Графиня слегка повела рукой.
— Как я понимаю, здесь жили несколько поколений вашей семьи?
— Это так.
Повисло жуткое молчание, и я вновь почувствовал себя подавленным. Вечер обещал быть мудреным. Графиня явно не была расположена к пустой болтовне, я же по-прежнему не представлял, зачем меня позвали, и, невзирая на окружающие красоту и уют, чувствовал себя прескверно.
Все гадал, будем ли мы за ужином одни.
Наконец графиня произнесла:
— Вы не представляете, как я была потрясена, увидев картину.
— Венецианскую картину? Ваш секретарь в письме упомянул…
— О вас я ничего не знаю. Я не охотница до просмотра изданий с фотографиями. Это Стивенс случайно на ткнулся на снимок и, естественно, обратил на него мое внимание. Я, как уже говорила, была потрясена до глубины души.
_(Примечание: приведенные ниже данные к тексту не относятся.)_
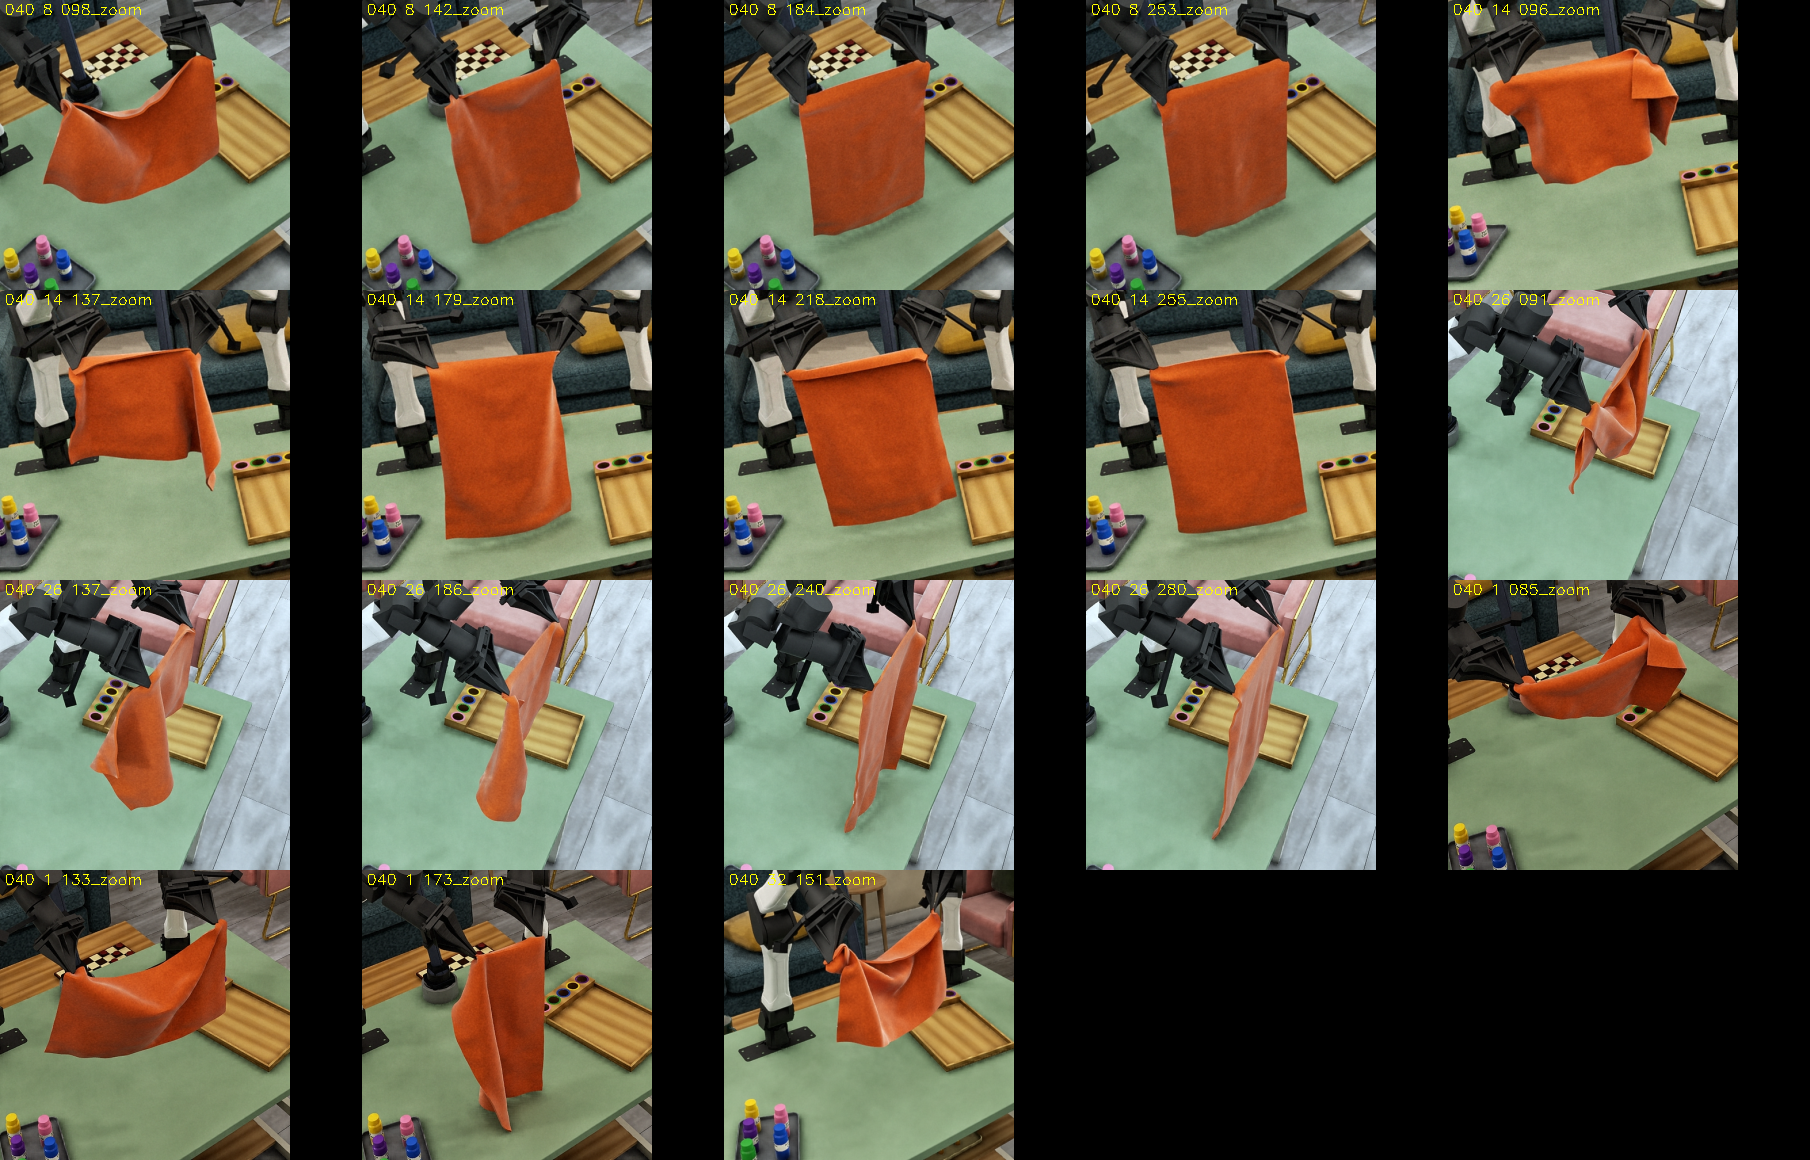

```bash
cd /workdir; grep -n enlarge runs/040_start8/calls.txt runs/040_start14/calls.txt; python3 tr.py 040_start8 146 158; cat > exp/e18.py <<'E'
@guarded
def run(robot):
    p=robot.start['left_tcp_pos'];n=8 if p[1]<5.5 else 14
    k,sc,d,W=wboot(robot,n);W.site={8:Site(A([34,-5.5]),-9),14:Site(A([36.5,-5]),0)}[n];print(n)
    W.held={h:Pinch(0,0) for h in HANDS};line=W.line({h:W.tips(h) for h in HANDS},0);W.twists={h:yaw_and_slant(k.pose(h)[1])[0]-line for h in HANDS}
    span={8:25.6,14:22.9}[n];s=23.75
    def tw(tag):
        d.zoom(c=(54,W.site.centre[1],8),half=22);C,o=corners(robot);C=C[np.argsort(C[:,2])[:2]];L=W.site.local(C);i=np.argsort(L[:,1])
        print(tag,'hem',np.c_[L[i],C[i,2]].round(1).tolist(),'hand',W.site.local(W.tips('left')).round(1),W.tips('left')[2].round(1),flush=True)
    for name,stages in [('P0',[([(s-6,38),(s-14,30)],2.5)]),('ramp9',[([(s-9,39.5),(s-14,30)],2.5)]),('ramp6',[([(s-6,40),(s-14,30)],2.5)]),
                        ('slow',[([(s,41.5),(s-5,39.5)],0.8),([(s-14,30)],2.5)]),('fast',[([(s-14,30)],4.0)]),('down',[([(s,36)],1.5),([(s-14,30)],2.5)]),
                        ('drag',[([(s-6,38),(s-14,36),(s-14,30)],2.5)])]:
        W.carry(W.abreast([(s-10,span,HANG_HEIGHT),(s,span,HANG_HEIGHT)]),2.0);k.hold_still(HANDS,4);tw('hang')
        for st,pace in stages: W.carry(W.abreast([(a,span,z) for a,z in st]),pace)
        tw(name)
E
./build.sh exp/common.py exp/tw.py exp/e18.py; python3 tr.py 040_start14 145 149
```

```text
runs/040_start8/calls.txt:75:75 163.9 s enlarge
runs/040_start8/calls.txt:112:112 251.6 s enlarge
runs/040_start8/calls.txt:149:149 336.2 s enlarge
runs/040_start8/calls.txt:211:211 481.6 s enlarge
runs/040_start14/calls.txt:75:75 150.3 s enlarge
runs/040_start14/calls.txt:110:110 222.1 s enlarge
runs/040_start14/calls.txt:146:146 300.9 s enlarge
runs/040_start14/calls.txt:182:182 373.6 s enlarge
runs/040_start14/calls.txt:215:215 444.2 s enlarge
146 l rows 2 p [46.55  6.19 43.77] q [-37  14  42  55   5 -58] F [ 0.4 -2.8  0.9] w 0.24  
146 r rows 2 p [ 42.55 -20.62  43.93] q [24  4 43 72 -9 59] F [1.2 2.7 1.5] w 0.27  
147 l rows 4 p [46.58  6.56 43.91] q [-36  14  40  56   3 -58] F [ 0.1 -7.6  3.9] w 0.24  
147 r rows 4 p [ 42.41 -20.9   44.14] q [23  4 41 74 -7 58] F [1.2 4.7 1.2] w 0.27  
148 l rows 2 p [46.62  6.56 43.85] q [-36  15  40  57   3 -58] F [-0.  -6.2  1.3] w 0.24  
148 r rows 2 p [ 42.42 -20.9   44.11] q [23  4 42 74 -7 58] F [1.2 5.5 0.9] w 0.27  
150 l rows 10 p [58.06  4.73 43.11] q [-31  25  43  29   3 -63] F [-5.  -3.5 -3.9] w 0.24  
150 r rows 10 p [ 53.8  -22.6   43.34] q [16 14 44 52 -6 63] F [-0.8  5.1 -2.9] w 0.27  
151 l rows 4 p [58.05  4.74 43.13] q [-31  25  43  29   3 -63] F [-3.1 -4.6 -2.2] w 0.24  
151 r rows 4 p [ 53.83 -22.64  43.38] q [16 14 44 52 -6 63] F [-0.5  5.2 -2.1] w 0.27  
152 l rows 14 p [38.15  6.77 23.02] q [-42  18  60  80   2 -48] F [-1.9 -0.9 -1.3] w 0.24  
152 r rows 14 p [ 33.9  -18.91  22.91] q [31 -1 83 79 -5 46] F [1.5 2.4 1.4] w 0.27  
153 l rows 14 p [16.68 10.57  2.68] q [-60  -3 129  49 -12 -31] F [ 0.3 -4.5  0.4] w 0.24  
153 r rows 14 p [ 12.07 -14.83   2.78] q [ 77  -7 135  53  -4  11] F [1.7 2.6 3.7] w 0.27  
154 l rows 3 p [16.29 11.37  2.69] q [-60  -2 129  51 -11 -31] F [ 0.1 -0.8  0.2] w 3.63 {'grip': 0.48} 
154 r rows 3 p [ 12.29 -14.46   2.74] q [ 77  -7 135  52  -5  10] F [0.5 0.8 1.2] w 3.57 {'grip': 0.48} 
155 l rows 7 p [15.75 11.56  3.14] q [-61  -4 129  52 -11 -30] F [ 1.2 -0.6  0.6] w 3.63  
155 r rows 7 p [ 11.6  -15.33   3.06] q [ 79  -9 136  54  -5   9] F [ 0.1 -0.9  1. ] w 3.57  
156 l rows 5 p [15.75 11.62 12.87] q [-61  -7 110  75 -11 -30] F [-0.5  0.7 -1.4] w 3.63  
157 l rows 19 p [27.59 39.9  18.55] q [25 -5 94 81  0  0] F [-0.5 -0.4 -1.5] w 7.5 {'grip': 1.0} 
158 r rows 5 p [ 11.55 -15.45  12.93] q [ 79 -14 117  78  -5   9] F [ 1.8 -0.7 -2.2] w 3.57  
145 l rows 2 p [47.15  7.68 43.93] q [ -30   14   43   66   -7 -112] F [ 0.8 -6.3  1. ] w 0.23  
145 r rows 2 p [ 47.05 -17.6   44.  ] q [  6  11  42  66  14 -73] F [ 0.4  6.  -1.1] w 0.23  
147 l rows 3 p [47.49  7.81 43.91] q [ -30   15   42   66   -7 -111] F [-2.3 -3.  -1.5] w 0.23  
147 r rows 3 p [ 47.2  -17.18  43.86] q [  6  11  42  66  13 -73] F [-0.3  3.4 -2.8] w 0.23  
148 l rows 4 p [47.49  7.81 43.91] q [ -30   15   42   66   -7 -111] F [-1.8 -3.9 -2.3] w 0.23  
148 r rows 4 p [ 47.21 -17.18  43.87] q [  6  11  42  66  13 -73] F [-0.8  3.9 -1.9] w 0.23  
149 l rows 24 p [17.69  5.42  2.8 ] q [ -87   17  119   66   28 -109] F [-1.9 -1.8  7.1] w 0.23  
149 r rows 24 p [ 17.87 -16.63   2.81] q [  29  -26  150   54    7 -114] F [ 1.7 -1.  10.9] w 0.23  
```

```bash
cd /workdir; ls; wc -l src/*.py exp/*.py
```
— Могу я спросить почему? Какое отношение к вам имеет картина… или, может быть, к вашей семье? Она чем-то явно важна для вас, коль скоро вы меня сюда позвали.
— Она еще важнее, чем я могу выразить. Ничто другое в жизни не имеет для меня большего значения. Ничто другое.
Ее пристальный взгляд не отпускал меня, как одна рука способна удерживать другую в стальном пожатии. Я не мог отвести глаза, и лишь голос неслышно ступающего дворецкого, появившегося позади нас и сообщившего, что ужин подан, развеял эти жуткие чары. В столовой, комнате с высокими потолками, было прохладно, мы сели в конце длинного стола с серебряными подсвечниками и полным набором всяческого фарфора, серебра и хрусталя, словно для парадного ужина. «Интересно, — подумал я, — сопровождает ли графиню подобный антураж во время одиноких обедов и ужинов?» Я предложил ей руку, и пока мы шли по натертым до блеска полам в столовую, на рукаве моем покоилась словно бы когтистая птичья лапка. Согбенная спина графини и почти полное отсутствие плоти свидетельствовали, что ей далеко за девяносто. Сидя рядом со мной за столом, она больше напоминала мотылька, чем птицу, с голубыми бриллиантами глаз, поблескивающих на бледной коже; впрочем, я заметил, что она воспользовалась и румянами, и пудрой, а ухоженные ногти были покрашены. Над высоким лбом графини клубилось облачко волос, костистый нос нависал над тонкой ниточкой рта. С ее высокими скулами, голубизной глаз и телом, из которого не выпирают кости, в юности она вполне могла бы считаться красавицей.